The WebRTC provider uses two complementary metrics to classify audio:

  1. RMS Energy — Measures signal amplitude. High energy suggests speech or loud sounds.
  2. Zero-Crossing Rate (ZCR) — Measures how often the signal crosses zero. Noise tends to have high ZCR, while voiced speech has lower ZCR.

Speech is detected when energy exceeds the threshold and the zero-crossing rate is below the ZCR threshold.
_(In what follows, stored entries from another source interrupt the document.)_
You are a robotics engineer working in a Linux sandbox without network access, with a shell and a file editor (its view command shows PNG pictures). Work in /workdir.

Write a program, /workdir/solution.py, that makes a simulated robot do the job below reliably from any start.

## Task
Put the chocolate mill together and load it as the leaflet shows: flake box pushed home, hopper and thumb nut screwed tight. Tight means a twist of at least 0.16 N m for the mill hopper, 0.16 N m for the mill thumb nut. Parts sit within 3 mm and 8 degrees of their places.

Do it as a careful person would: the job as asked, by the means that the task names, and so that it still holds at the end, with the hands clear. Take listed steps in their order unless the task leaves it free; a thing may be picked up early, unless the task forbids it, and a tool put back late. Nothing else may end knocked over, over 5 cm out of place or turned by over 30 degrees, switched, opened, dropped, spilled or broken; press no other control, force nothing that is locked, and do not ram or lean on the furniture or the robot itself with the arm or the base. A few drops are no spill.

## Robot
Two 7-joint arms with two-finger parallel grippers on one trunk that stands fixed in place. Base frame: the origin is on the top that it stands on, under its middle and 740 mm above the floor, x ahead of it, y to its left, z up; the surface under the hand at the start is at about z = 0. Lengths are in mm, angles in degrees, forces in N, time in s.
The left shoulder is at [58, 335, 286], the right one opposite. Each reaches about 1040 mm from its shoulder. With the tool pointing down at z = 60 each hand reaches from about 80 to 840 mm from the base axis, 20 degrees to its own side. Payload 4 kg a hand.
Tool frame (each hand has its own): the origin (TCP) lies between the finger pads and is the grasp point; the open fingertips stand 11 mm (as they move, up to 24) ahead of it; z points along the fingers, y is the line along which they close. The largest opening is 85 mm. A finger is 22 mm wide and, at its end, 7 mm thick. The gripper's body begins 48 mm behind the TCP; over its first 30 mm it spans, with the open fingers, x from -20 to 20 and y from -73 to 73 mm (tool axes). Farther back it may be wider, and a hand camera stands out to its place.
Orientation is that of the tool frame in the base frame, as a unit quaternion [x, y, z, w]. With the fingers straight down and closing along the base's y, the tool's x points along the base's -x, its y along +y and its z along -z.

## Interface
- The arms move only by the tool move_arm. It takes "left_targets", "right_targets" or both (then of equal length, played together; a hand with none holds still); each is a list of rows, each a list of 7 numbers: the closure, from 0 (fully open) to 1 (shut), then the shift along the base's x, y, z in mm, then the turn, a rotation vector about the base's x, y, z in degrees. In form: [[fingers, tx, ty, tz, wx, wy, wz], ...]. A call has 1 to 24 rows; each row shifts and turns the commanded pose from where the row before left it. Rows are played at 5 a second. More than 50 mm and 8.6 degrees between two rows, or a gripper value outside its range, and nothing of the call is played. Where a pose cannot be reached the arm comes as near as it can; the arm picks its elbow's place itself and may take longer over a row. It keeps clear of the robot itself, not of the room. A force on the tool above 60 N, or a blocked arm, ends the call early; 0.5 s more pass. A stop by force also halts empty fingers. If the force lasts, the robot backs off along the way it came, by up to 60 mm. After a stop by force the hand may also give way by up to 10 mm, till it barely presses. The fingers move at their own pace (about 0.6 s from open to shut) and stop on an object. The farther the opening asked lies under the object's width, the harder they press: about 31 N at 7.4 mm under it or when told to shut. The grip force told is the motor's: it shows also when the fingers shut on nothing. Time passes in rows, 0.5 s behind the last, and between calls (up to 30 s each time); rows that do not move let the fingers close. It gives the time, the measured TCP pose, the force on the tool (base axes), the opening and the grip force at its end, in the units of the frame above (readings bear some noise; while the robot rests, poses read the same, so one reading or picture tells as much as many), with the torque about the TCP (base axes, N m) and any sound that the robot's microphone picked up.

This combination rejects high-energy noise (fans, traffic) that would fool a pure energy detector.

The confidence score reflects both metrics:

  • Base confidence is the ratio of RMS energy to twice the energy threshold, clamped to [0, 1]
  • When ZCR exceeds the threshold (suggesting noise), confidence is halved
result, err := vad.DetectActivity(ctx, audioPCM)
if err != nil {
log.Fatal(err)
}
if result.Confidence > 0.8 {
fmt.Println("High-confidence speech detection")
}

Energy and ZCR thresholds can be adjusted independently:

ScenarioEnergy ThresholdZCR ThresholdEffect
Quiet room500.00.1More sensitive to soft speech
Noisy environment2000.00.05Strict filtering of background noise
Default1000.00.1Balanced for general use

The provider tracks state transitions between speech and silence:

for _, chunk := range audioChunks {
result, err := vad.DetectActivity(ctx, chunk)
if err != nil {
log.Fatal(err)
}
switch result.EventType {
case voice.VADSpeechStart:
fmt.Println("Speech started")
case voice.VADSpeechEnd:
fmt.Println("Speech ended")
case voice.VADSilence:
// Ongoing silence
}
}

For compile-time type safety, construct the provider directly:

import "github.com/lookatitude/beluga-ai/voice/vad/providers/webrtc"
vad := webrtc.New(1500.0, 0.08)

The constructor takes energyThreshold and zcrThreshold as positional arguments. Zero values use the defaults.

result, err := vad.DetectActivity(ctx, audioPCM)
if err != nil {
log.Printf("VAD detection failed: %v", err)
}

Audio data must be 16-bit little-endian PCM. Frames shorter than 4 bytes return a silence result without error.